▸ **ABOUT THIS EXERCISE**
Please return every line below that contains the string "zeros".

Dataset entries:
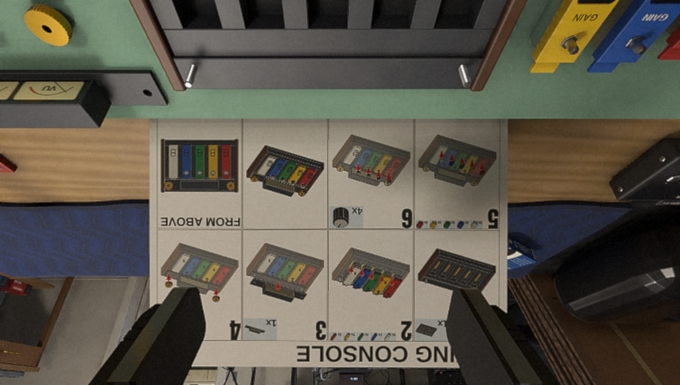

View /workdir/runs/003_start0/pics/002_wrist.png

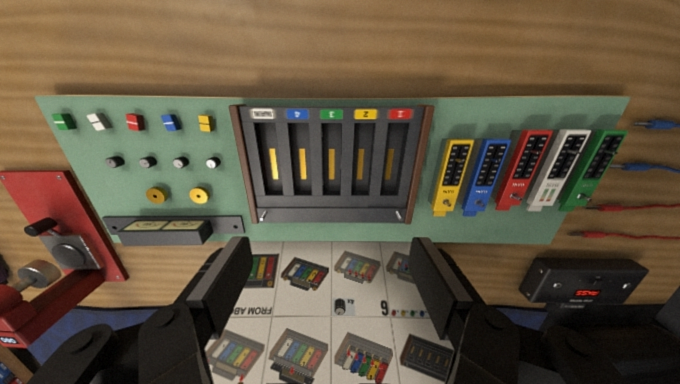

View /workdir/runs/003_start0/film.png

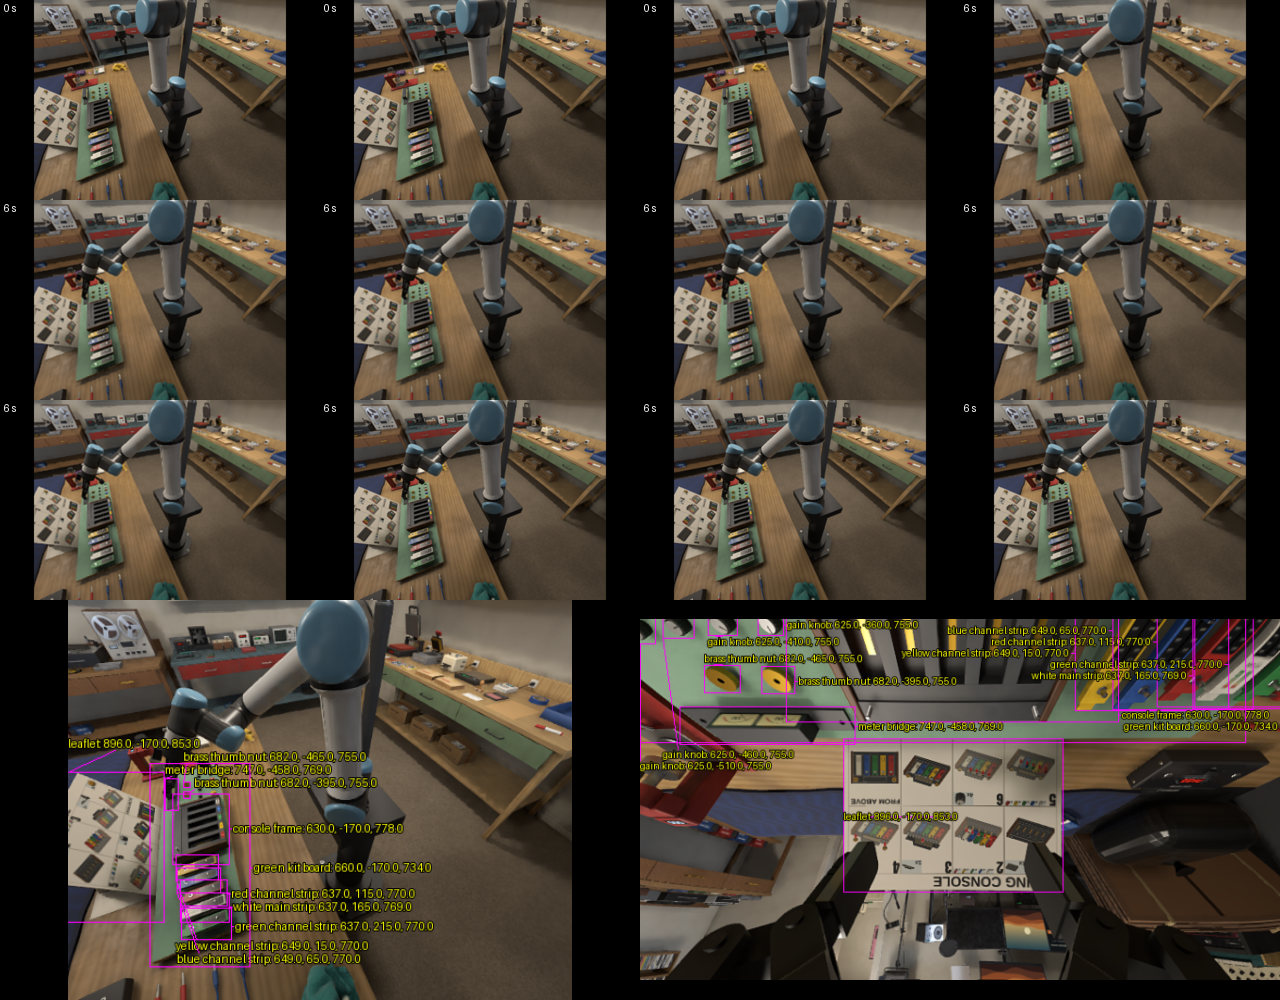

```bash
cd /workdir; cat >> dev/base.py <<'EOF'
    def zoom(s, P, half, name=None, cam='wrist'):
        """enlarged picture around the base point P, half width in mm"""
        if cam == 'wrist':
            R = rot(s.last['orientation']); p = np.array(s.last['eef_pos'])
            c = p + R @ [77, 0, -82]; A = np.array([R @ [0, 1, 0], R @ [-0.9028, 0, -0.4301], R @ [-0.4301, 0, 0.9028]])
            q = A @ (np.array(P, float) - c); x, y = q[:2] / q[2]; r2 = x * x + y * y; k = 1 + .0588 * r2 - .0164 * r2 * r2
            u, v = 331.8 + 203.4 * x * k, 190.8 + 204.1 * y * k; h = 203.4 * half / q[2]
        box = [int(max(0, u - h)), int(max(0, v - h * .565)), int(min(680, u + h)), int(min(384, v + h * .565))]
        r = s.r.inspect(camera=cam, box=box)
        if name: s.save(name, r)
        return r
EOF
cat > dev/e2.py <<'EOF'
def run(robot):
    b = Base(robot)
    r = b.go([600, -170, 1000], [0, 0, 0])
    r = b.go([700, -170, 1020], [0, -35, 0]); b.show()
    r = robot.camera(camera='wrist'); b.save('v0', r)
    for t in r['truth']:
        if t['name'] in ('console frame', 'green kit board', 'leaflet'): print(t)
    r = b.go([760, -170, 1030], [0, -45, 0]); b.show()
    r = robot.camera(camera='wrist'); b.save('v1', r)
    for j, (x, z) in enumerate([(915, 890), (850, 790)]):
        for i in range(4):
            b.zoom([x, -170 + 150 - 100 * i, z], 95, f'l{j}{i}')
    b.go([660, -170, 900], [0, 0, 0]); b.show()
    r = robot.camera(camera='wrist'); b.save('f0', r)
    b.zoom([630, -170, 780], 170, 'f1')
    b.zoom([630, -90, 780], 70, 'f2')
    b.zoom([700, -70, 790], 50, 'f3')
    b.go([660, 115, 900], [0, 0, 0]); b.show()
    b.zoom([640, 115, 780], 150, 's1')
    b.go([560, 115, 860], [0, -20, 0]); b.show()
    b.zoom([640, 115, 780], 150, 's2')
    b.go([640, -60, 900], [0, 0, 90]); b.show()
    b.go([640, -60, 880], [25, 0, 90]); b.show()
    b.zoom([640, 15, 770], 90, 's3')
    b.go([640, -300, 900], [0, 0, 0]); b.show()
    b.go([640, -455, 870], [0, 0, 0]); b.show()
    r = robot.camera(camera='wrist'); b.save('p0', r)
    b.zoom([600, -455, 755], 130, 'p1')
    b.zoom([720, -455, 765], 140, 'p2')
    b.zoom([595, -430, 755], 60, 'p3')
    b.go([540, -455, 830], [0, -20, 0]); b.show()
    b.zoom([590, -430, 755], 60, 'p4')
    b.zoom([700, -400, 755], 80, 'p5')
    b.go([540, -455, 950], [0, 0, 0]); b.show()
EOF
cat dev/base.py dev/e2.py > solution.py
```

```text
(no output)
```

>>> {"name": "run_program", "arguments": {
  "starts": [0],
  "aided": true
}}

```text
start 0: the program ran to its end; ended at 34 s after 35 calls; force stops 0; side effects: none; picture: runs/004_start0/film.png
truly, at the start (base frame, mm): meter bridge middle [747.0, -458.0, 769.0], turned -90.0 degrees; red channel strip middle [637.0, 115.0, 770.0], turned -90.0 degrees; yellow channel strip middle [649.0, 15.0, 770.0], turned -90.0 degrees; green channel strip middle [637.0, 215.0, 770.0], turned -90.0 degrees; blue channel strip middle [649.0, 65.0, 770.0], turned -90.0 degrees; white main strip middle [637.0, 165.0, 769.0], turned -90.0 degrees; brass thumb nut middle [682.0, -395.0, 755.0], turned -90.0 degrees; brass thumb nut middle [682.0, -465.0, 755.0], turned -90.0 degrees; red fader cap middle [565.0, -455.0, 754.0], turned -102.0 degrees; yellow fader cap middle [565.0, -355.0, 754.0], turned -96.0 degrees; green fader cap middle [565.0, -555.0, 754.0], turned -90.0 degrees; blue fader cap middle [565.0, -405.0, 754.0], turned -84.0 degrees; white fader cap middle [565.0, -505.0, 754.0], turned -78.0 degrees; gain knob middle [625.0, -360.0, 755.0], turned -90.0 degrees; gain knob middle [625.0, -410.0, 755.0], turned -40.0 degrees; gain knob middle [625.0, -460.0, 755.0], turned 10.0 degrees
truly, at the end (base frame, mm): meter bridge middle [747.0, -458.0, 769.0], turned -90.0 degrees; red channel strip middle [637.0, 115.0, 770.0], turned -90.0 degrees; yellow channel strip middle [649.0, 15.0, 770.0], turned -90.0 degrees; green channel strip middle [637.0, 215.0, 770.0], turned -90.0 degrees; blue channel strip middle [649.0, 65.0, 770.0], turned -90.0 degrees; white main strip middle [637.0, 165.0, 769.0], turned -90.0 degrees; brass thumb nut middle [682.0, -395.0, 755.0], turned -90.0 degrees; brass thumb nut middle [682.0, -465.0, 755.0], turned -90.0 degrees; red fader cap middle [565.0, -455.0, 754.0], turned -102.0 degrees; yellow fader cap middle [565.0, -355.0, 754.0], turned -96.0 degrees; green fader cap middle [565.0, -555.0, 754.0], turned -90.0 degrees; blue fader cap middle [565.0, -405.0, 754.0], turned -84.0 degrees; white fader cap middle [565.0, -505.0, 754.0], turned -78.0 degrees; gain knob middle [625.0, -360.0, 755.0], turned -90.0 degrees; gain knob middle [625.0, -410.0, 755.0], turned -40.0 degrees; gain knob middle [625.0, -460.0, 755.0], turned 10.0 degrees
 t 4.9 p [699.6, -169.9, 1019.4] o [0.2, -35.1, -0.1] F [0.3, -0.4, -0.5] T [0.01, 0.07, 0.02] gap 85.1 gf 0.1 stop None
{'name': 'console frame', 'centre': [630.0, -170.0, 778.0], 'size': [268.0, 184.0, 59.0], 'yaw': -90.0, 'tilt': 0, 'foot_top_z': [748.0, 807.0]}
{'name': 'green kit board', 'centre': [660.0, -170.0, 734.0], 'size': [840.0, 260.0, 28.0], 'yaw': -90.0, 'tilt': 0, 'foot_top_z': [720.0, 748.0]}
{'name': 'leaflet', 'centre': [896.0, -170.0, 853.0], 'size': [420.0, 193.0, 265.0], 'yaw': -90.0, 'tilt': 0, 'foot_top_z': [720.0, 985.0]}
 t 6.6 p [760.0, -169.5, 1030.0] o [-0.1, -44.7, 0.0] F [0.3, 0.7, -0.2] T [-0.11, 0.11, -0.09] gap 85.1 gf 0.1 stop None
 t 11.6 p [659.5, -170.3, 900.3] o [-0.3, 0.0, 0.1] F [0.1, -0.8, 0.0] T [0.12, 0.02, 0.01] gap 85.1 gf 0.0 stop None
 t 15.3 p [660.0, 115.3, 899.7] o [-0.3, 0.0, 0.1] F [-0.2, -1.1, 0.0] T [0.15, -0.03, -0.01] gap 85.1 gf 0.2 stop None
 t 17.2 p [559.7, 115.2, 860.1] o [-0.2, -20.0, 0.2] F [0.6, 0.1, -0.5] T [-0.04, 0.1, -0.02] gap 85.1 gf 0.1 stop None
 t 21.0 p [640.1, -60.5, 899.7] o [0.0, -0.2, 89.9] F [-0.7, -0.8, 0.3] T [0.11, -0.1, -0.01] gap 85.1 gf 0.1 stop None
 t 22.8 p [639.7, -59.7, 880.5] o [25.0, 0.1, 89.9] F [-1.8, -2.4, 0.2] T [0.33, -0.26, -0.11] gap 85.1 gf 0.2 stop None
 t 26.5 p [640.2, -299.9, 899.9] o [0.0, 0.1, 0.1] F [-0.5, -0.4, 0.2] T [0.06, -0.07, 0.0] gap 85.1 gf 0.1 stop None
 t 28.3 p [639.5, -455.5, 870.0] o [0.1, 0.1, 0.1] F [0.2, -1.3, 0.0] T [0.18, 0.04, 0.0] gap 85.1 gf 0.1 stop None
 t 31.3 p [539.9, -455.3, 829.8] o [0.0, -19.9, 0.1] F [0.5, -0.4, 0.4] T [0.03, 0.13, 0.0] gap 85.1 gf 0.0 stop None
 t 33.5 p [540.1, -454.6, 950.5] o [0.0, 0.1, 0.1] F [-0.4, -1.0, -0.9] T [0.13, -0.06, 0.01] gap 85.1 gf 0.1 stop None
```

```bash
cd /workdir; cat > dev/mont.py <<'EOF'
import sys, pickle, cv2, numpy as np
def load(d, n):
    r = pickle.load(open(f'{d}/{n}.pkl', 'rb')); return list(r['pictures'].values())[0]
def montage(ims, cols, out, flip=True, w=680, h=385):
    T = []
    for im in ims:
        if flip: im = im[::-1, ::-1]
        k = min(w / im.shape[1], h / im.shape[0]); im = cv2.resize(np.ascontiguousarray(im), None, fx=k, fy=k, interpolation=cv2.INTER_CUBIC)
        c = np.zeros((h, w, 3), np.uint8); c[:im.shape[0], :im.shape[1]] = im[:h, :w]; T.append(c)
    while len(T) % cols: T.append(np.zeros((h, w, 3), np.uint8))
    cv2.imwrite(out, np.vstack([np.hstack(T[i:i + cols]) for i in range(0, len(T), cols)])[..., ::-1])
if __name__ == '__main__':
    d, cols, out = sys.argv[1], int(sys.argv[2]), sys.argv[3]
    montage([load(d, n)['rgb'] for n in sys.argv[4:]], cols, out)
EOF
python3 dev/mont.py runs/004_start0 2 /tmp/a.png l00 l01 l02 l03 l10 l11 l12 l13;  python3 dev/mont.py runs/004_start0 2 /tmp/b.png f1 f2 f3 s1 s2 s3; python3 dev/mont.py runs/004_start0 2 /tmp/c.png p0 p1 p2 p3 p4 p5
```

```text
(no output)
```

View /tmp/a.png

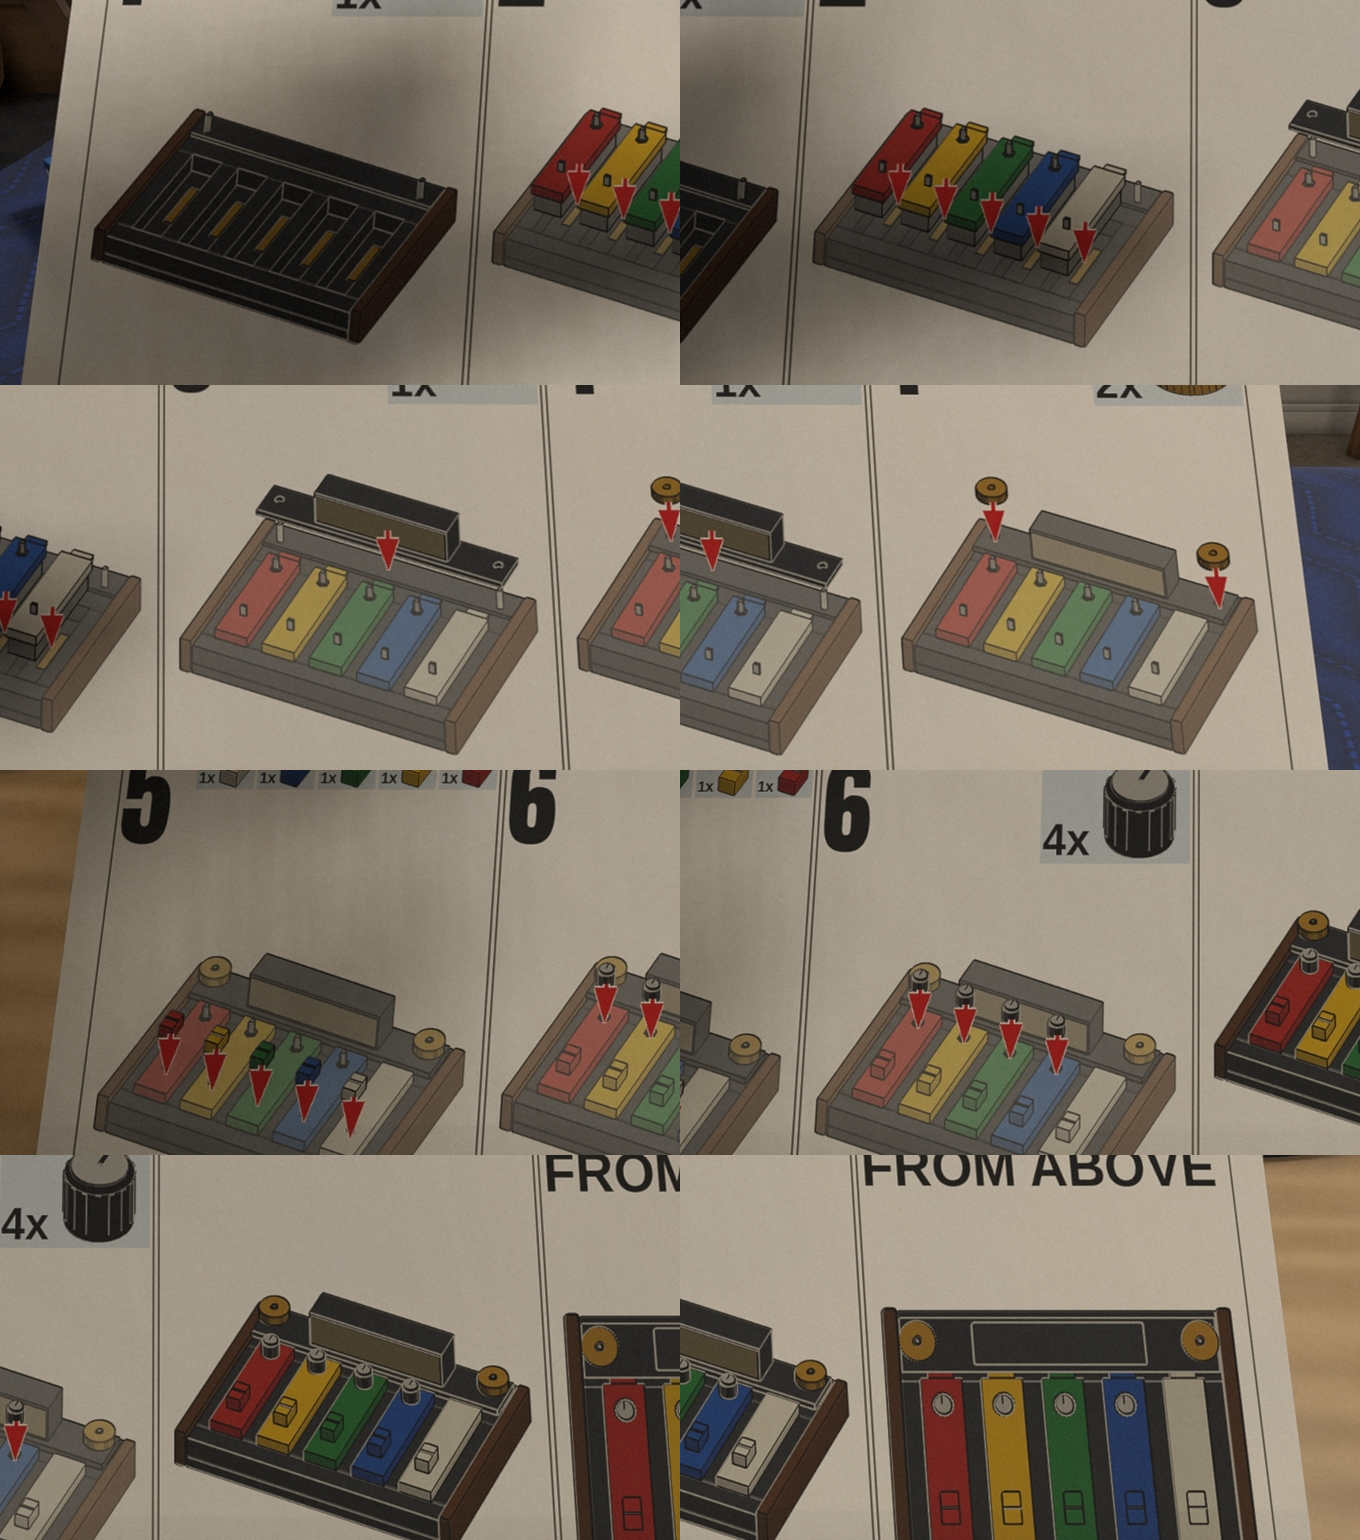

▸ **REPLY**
        c = np.zeros((h, w, 3), np.uint8); c[:im.shape[0], :im.shape[1]] = im[:h, :w]; T.append(c)
    while len(T) % cols: T.append(np.zeros((h, w, 3), np.uint8))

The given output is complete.